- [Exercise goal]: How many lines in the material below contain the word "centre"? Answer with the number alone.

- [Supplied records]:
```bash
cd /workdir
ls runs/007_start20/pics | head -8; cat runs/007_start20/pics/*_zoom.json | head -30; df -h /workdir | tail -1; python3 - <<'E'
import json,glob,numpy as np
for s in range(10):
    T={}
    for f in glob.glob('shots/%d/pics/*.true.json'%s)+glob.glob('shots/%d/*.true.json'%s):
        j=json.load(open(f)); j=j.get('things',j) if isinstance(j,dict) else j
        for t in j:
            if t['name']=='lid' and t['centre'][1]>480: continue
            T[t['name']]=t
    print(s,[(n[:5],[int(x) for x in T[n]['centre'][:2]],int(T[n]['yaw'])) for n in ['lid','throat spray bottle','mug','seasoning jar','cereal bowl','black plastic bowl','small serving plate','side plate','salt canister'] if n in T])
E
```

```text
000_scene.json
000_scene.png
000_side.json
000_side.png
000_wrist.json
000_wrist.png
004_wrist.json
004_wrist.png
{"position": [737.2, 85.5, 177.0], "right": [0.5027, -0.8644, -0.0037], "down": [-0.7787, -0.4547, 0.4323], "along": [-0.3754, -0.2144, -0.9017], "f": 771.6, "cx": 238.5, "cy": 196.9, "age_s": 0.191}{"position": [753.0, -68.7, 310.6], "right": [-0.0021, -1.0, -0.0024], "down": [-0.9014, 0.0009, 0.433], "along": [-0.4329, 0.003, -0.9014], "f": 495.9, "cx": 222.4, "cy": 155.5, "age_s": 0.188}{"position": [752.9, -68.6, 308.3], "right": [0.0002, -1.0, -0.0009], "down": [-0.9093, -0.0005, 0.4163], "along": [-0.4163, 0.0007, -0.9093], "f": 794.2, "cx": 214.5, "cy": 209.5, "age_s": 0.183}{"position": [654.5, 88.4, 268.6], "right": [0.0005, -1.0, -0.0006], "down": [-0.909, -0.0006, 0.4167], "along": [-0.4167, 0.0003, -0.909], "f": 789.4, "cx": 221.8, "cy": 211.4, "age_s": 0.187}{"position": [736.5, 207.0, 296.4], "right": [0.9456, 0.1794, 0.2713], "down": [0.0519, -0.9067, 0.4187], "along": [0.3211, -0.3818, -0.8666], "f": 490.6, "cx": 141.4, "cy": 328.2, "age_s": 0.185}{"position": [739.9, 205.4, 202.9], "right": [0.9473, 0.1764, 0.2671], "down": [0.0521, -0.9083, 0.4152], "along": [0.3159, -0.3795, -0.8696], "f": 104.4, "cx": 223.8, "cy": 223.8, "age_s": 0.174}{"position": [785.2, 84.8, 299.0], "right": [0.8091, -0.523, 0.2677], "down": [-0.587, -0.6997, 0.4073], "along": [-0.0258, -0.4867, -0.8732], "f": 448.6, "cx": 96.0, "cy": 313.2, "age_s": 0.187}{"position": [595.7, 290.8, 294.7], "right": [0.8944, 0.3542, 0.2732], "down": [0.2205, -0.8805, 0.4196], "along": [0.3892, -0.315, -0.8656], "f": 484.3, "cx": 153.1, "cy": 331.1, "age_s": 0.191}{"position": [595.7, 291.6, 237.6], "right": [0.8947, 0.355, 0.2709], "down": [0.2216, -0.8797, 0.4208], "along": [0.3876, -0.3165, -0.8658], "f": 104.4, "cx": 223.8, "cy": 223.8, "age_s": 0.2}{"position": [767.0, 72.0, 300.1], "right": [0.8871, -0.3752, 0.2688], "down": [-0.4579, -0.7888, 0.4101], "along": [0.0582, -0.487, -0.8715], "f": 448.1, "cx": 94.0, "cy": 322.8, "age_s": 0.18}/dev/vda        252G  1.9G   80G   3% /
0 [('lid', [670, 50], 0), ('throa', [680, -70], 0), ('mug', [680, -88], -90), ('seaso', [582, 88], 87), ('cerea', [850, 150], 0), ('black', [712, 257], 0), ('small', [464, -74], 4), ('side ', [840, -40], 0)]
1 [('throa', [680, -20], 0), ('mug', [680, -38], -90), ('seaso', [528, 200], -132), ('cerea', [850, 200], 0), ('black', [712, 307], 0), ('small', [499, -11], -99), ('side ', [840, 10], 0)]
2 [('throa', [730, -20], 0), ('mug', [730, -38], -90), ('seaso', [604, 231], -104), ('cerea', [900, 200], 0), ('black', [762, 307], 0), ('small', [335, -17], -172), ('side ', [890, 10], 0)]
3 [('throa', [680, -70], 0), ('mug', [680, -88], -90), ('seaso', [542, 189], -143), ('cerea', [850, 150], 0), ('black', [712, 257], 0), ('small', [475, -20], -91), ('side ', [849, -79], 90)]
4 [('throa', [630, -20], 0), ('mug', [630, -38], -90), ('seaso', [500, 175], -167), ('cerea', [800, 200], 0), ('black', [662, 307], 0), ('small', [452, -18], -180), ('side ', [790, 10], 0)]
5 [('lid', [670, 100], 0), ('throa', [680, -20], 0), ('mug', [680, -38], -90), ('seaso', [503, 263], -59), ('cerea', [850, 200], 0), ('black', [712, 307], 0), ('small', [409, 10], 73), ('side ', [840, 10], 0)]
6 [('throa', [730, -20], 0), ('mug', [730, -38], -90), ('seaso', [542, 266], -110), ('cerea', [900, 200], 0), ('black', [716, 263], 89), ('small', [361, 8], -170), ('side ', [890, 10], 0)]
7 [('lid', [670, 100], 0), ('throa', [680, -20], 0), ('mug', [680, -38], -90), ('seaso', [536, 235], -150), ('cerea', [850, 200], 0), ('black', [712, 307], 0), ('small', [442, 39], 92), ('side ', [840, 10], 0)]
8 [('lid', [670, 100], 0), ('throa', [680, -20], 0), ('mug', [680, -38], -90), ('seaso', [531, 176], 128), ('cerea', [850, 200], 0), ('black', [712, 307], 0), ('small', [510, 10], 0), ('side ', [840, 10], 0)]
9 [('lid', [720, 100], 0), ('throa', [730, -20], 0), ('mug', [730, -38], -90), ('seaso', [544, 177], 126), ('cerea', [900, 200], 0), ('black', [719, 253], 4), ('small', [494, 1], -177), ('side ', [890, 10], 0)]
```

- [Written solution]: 2